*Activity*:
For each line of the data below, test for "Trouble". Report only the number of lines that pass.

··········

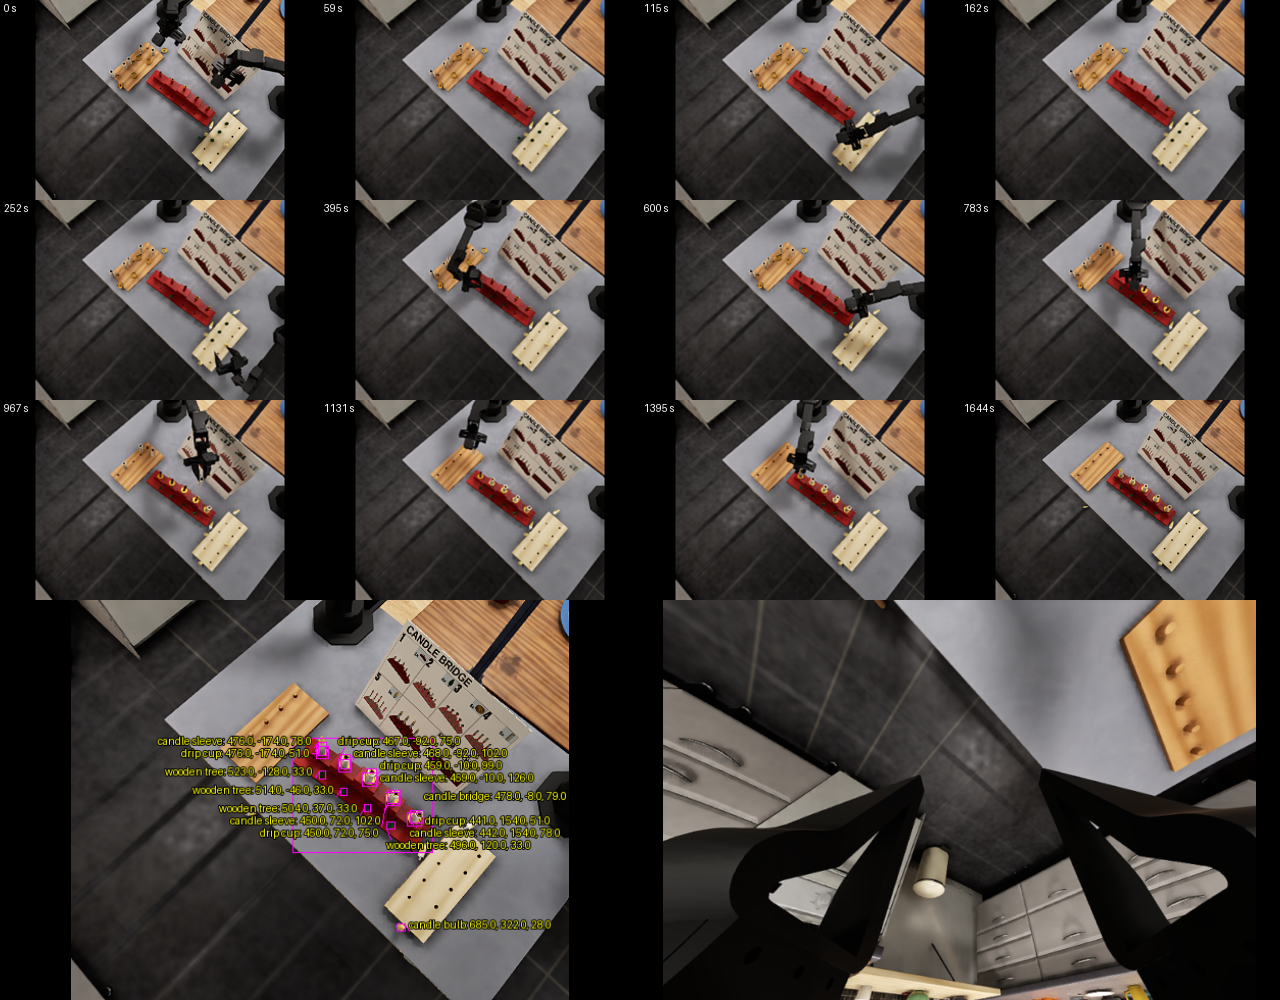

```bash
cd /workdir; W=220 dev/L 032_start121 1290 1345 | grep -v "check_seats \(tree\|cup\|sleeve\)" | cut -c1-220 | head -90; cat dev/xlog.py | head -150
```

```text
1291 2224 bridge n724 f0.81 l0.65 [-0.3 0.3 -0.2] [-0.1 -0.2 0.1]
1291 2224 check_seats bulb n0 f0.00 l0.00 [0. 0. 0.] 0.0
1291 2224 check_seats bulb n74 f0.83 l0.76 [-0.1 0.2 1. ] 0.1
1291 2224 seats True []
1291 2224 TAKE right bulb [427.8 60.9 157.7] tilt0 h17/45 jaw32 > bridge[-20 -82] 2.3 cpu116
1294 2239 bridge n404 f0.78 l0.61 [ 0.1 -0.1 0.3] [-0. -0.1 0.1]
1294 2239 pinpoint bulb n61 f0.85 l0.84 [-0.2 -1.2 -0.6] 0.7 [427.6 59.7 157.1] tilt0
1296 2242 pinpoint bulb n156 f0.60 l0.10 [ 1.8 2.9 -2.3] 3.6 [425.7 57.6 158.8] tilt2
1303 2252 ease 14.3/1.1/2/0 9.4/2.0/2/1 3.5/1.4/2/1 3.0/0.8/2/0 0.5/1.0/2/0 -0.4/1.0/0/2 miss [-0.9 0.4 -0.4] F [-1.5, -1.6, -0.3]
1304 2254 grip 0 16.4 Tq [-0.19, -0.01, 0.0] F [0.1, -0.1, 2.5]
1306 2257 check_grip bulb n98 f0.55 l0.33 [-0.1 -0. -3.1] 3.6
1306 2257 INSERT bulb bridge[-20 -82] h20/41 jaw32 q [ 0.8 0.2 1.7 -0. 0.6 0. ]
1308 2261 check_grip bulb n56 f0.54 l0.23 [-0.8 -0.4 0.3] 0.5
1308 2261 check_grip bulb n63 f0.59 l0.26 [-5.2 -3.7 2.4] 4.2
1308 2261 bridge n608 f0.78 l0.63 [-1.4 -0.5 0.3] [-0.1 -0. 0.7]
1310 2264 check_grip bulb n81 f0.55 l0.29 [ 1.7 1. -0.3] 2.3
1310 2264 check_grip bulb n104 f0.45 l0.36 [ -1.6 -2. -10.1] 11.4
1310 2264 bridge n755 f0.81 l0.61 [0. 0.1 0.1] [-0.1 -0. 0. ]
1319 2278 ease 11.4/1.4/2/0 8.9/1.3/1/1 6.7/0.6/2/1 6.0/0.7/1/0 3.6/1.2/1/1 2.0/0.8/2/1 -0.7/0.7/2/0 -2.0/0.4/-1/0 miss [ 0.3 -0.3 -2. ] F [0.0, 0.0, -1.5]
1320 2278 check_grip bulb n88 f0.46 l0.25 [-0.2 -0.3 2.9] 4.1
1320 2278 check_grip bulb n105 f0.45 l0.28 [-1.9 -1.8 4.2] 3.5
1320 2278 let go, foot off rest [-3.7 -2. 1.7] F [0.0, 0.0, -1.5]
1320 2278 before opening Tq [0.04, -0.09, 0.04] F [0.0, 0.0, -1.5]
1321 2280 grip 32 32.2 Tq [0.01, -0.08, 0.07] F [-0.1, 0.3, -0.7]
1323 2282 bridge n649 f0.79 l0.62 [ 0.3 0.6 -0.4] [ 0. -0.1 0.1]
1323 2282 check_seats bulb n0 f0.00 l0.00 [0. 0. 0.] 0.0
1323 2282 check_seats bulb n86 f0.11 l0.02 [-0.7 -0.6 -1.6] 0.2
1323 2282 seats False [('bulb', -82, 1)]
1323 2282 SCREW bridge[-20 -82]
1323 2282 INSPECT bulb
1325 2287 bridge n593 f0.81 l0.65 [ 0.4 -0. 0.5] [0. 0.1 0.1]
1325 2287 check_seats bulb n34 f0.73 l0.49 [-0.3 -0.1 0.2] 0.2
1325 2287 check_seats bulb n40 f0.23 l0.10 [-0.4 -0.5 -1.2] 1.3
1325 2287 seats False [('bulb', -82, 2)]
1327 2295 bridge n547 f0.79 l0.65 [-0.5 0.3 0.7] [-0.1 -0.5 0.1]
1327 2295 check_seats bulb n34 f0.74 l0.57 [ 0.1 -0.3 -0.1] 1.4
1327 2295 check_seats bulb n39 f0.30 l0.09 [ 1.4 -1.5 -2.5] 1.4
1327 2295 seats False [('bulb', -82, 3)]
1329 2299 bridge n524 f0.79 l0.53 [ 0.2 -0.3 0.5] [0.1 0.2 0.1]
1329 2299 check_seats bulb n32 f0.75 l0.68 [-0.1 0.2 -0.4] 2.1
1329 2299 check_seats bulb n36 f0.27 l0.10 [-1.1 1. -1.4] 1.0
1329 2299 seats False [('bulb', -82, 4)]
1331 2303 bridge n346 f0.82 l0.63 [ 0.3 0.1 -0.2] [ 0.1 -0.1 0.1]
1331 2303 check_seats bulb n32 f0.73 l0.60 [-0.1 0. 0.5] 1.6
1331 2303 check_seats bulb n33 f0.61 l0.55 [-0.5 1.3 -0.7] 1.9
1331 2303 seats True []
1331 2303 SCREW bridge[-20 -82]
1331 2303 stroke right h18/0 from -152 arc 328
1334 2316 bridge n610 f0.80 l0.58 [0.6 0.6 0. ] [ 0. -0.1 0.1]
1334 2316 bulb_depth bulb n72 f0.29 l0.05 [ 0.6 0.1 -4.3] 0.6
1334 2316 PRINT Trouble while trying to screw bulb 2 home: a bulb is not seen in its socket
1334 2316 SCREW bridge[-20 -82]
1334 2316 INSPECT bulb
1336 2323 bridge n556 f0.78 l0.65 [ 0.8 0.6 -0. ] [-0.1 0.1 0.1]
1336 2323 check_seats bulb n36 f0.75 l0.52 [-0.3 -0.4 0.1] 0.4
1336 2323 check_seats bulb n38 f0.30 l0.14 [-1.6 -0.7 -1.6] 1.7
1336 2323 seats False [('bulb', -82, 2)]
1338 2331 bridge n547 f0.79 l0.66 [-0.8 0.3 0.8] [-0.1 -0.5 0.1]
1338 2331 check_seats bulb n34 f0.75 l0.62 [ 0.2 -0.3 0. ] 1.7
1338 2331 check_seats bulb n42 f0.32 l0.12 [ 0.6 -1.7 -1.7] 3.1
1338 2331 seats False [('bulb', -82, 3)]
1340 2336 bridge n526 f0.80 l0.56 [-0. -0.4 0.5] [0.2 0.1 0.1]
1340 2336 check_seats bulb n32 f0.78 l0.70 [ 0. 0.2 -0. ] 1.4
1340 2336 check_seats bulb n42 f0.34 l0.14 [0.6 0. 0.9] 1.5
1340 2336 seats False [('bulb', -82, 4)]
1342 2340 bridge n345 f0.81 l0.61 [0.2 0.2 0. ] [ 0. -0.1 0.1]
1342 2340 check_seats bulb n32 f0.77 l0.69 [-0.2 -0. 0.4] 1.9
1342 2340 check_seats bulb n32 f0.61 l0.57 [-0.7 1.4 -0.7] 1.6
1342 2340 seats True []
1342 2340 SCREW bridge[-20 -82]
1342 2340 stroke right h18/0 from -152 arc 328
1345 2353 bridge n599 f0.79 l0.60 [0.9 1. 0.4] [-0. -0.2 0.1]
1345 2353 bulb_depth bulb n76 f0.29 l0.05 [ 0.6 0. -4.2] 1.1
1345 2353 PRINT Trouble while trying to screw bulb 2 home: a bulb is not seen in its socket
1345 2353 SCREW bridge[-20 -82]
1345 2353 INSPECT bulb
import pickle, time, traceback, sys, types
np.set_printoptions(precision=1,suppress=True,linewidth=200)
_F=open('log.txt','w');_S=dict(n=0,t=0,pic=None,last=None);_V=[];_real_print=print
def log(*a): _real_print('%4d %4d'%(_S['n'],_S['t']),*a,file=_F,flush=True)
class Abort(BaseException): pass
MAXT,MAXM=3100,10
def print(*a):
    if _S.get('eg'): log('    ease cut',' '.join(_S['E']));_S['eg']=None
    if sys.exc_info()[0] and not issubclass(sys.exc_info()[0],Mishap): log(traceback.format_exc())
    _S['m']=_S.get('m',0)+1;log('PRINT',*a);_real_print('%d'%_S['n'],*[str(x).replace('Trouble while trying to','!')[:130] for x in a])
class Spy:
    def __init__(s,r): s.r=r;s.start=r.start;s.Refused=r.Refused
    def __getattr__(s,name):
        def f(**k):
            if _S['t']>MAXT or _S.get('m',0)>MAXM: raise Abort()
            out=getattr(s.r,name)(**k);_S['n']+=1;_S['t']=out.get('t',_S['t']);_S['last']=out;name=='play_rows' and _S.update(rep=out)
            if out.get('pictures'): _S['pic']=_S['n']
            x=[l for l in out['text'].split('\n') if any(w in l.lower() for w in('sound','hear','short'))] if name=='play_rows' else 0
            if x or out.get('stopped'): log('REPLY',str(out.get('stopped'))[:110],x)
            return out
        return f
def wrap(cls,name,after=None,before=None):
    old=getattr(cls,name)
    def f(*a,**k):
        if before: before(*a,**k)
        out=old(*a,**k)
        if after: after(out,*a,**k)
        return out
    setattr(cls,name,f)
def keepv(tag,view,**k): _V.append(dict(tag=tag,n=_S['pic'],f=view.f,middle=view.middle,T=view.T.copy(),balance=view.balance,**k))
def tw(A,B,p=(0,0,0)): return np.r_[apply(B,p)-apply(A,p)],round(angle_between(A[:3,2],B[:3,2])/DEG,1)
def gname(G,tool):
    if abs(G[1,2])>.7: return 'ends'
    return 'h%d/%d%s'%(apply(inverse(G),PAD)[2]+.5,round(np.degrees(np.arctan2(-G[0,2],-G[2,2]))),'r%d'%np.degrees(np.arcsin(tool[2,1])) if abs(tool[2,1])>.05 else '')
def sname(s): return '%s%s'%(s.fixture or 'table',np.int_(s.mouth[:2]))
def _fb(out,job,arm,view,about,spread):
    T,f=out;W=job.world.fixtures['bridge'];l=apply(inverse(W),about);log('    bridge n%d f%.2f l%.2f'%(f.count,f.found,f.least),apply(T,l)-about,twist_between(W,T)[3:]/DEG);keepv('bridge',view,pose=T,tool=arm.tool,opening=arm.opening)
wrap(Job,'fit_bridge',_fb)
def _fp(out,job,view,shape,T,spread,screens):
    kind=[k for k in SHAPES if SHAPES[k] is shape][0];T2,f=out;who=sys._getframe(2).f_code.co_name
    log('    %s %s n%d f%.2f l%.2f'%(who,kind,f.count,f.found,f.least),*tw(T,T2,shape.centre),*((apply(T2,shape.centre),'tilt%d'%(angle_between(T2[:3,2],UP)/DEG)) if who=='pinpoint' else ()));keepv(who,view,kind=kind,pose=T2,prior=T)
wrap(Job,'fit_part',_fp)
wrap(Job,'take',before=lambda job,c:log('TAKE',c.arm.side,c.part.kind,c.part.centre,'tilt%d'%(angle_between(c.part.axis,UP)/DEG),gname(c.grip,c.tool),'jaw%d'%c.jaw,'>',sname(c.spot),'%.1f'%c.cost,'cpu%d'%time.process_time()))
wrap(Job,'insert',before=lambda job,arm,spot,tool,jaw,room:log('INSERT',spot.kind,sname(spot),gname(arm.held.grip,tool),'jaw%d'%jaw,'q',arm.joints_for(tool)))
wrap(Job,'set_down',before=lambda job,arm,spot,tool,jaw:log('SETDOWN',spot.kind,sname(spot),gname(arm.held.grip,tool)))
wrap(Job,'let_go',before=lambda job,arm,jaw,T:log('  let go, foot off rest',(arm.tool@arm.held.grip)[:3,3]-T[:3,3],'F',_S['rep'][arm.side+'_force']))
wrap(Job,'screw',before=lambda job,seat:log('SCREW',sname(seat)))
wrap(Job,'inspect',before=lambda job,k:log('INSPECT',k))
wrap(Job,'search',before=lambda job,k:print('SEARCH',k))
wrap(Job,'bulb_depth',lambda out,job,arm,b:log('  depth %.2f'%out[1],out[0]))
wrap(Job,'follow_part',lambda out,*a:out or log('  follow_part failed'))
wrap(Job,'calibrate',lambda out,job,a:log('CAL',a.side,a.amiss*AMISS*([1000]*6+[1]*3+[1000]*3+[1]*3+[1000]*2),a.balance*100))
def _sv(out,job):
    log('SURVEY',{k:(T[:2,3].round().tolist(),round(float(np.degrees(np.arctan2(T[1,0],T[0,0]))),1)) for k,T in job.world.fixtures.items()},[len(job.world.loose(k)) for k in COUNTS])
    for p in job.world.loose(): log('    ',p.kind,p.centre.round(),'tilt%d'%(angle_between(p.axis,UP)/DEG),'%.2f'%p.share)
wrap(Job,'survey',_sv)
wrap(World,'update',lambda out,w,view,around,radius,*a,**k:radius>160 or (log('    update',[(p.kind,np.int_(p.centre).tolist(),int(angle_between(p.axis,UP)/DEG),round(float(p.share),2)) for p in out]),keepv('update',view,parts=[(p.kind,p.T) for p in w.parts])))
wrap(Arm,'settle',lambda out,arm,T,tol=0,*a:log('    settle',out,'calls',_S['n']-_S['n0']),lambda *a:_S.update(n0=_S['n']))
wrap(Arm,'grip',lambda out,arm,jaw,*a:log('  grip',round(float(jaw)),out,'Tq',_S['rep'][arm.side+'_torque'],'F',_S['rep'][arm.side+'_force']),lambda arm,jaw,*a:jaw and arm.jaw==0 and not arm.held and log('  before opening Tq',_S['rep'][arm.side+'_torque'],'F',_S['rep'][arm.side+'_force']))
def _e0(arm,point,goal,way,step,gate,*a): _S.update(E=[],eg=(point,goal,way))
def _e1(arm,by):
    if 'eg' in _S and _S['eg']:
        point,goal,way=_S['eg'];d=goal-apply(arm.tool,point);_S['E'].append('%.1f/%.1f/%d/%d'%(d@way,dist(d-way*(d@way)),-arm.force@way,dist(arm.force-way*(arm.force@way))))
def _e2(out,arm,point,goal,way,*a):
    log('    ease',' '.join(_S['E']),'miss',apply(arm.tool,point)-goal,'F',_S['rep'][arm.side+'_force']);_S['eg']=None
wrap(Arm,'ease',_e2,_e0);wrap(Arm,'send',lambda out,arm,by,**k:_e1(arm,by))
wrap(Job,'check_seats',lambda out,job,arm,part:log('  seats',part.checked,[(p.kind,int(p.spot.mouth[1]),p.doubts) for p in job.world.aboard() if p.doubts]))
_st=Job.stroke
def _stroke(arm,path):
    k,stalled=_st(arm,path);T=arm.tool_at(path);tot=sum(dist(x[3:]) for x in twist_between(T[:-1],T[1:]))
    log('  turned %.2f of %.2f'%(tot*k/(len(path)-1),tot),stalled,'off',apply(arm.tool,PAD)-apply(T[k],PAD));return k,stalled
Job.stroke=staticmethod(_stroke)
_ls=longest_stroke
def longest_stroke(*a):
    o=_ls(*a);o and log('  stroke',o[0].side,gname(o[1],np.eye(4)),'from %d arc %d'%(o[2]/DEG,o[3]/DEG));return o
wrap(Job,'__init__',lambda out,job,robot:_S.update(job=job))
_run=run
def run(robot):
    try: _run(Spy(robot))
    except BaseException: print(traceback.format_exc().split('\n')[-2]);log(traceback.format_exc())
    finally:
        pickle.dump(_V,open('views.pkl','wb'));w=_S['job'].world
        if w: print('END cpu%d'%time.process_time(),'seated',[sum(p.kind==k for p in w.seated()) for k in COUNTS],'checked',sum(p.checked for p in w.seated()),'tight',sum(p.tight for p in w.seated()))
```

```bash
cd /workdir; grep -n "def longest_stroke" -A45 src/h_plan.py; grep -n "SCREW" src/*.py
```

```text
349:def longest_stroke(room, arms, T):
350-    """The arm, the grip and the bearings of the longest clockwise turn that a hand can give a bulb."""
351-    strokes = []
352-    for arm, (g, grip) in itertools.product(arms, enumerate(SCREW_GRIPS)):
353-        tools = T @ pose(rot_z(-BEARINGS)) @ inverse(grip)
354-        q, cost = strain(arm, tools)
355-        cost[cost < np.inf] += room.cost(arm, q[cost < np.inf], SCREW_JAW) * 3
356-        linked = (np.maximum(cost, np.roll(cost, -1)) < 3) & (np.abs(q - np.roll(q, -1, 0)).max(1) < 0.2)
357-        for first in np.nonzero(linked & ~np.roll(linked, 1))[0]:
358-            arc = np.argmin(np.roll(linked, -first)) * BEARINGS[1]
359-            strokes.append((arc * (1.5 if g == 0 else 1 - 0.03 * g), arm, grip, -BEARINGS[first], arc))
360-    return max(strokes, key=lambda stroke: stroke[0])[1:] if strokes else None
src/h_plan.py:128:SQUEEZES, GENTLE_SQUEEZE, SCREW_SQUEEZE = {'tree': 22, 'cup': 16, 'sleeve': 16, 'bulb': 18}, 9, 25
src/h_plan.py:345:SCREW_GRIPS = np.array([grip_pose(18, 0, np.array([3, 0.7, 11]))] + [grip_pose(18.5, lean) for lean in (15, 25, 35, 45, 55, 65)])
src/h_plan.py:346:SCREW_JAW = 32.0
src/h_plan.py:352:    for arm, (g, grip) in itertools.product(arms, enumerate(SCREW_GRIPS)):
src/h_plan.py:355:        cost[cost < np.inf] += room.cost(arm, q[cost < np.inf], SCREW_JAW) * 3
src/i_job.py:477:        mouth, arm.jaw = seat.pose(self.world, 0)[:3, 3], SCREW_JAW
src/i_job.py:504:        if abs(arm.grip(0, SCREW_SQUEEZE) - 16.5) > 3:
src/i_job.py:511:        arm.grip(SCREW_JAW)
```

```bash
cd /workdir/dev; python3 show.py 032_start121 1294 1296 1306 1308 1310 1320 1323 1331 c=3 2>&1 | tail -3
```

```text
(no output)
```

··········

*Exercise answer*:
3